For now, enjoy “The Minstrel.”

###

The Minstrel

By Edward Willett

The music sang of the infinite Dark and the suns that burn within it. It shimmered like starlight on alien seas, and whispered with the voices of strange winds.

#

Kriss stopped playing, and as the last chord died slowly away, sat quietly with his head bowed, cradling his touchlyre in his arms. The orange glow of the oil lamps gleamed on the instrument’s polished black wood and burnished copper.

One by one those in the smoky bar, mostly offworlders, rose from their tables and came to the low platform where Kriss sat to drop coins into the wooden bowl at his feet. The murmur of their conversation was slow to resume.

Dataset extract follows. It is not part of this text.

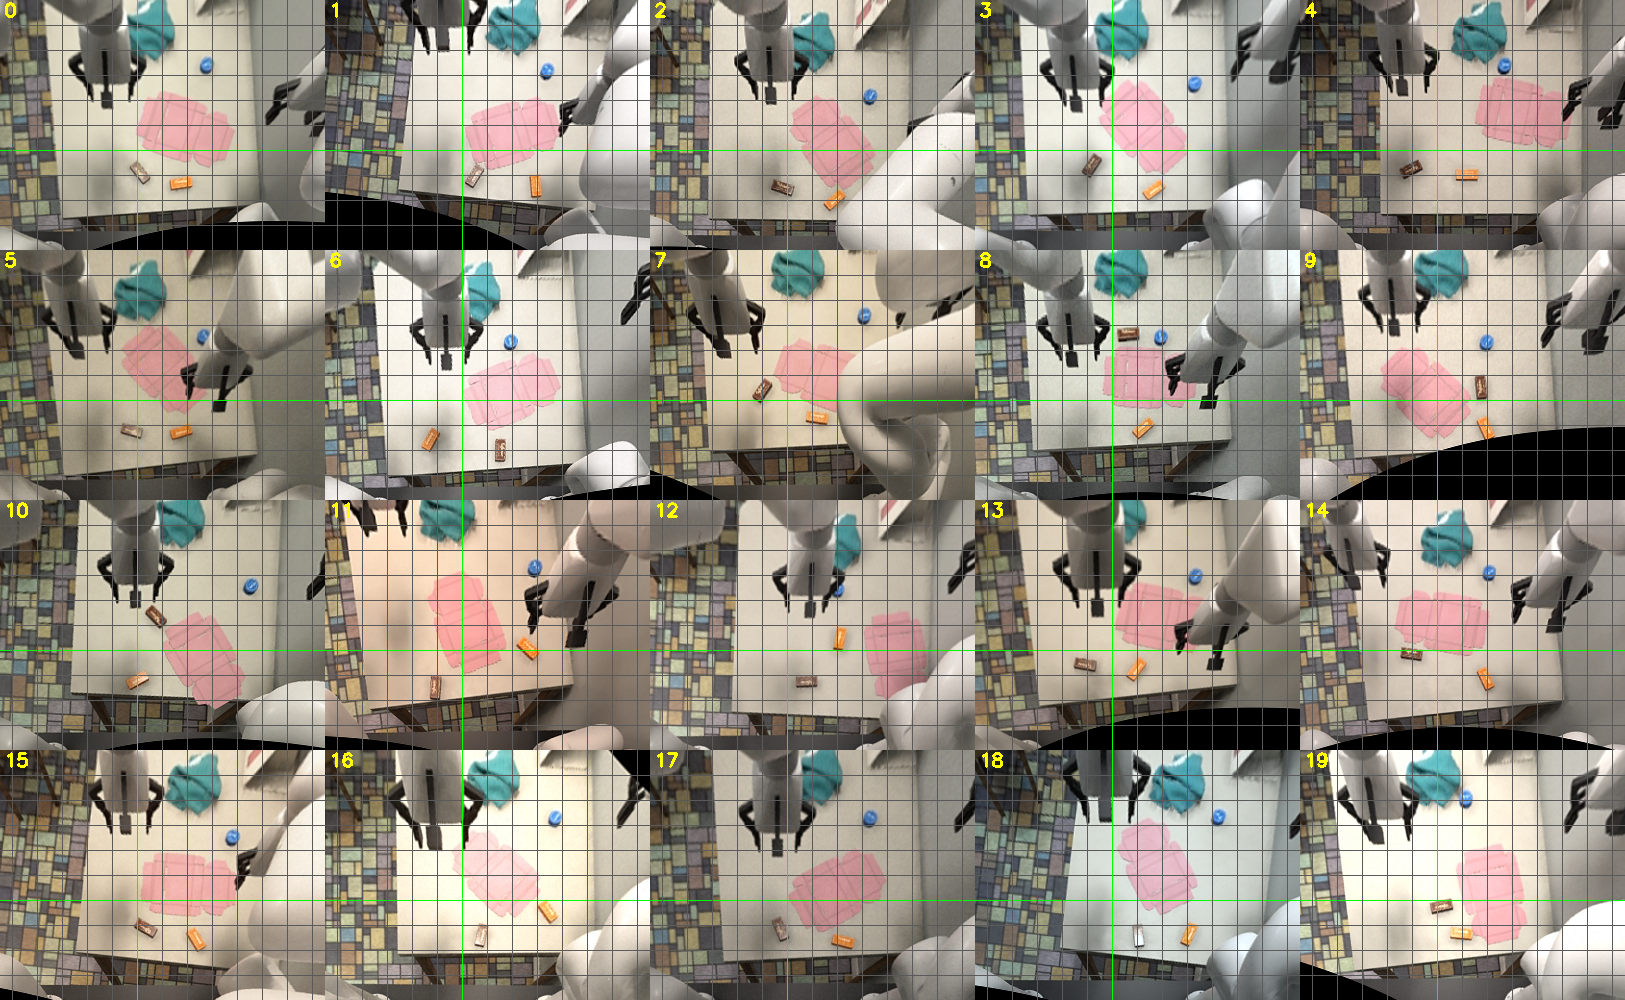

When the last had come and gone Kriss stood, bowed, and left the stage. He divided the money with the innkeeper, then slipped the touchlyre into its soft leather case and went out into the chill night air.

In the cobblestoned street he stopped and looked up at the stars blazing in the night sky, as he did every evening when he finished playing, burning into his mind’s eye the goal for which he had striven, it seemed, forever.

Two local men staggered by. One poked the other with his elbow and nodded toward Kriss. “Uppity offworlder,” he whispered loudly. His companion made an obscene gesture at the boy, then, laughing, they weaved on down the street.

Kriss clenched his fists, then spun and strode in the opposite direction.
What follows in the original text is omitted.